Now here’s the Channel 4 version: Rise and Fall, made by the same production company. It is The Traitors’ garish little cousin, featuring a cast of characters engineered to cause maximum controversy and supply endless “OMG” social-media content. Radio 1 DJ Greg James is the host, an odd choice because he’s the least sinister presenter in existence.
Six of the 16 contestants occupy a penthouse on top of an “iconic” London building (it’s the former London Transport HQ above St James’s Park station, a handsome building but hardly iconic) and the others are stuck in the basement subsisting on broth and cold showers. The “rulers” in power have to make these below-stairs “grafters” complete a series of tasks in order to raise the prize fund from zero to £100,000.

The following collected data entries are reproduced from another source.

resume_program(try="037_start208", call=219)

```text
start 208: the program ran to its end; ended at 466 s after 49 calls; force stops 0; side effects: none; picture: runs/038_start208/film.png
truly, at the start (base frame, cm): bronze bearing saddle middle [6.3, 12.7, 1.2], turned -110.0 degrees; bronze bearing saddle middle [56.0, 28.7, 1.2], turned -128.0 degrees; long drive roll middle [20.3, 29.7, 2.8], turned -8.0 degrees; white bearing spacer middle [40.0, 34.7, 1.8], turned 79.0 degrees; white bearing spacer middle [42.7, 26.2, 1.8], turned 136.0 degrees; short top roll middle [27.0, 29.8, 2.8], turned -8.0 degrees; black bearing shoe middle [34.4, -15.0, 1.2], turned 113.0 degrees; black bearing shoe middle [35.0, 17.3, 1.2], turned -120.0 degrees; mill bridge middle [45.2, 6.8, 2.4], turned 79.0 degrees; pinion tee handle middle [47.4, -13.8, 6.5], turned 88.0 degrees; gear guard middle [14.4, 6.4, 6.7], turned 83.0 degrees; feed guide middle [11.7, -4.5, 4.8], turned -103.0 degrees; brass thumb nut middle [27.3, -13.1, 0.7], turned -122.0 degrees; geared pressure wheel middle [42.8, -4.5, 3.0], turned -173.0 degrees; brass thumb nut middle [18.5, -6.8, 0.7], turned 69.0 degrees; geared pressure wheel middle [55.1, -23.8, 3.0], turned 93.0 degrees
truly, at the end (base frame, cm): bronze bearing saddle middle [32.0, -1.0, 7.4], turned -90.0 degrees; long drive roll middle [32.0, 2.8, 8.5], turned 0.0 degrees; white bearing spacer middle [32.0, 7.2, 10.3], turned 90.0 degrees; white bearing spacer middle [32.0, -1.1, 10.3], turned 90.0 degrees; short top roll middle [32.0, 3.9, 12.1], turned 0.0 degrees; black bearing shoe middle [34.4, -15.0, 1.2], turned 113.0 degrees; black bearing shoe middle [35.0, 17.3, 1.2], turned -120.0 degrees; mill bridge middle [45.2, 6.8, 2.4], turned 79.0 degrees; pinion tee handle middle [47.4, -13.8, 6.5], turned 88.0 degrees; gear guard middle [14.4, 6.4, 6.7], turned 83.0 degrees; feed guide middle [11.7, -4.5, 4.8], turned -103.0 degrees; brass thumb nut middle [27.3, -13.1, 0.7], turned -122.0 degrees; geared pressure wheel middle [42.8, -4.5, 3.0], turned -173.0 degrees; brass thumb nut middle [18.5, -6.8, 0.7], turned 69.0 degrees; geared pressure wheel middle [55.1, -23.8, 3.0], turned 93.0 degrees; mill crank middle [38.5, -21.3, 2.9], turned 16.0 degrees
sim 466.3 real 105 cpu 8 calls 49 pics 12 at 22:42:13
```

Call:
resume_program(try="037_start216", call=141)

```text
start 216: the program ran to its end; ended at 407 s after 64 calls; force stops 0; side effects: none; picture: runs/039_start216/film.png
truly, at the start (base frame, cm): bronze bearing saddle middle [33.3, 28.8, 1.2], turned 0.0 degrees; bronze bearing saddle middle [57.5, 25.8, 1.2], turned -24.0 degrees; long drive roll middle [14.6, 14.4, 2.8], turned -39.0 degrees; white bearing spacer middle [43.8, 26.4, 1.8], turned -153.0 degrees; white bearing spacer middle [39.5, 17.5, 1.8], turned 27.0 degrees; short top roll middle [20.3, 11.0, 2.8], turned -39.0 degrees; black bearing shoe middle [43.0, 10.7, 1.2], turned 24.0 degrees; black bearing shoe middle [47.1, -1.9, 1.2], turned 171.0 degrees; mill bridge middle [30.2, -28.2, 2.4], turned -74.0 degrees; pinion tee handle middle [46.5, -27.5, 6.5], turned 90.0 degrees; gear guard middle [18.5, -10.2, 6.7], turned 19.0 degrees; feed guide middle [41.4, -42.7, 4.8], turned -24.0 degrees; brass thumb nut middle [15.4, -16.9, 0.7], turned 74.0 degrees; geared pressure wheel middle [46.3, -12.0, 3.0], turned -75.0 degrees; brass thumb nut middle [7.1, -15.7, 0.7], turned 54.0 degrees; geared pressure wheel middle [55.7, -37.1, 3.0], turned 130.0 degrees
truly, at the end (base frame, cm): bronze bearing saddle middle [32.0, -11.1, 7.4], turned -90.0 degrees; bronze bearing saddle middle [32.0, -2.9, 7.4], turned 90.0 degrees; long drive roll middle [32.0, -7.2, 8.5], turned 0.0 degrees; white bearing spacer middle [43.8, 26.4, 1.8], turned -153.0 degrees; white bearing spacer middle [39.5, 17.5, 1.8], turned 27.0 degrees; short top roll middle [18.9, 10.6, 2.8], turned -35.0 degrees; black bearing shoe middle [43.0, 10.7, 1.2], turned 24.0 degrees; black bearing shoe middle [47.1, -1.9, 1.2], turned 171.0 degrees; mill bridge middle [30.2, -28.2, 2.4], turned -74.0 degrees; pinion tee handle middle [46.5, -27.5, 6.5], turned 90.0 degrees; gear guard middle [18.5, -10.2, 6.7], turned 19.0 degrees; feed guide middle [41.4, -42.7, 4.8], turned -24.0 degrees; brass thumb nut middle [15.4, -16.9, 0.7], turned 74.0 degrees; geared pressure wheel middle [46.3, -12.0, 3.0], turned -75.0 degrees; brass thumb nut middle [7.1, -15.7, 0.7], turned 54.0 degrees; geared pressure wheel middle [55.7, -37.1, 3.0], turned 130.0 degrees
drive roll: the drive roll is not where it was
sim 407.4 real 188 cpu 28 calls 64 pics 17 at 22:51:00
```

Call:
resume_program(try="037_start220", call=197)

The first task involved the grafters getting electric shocks. Straight away we’re into Stanford Prison Experiment territory, with some of the rulers willing to see the others suffer. There is a streak of unpleasantness running through Rise and Fall which was entirely absent from The Traitors. Contestants in the The Traitors had to do mean things but it was always just a game; here, you suspect that some of them just aren’t very nice people. There was no back-stabbing – all the bitching was out in the open.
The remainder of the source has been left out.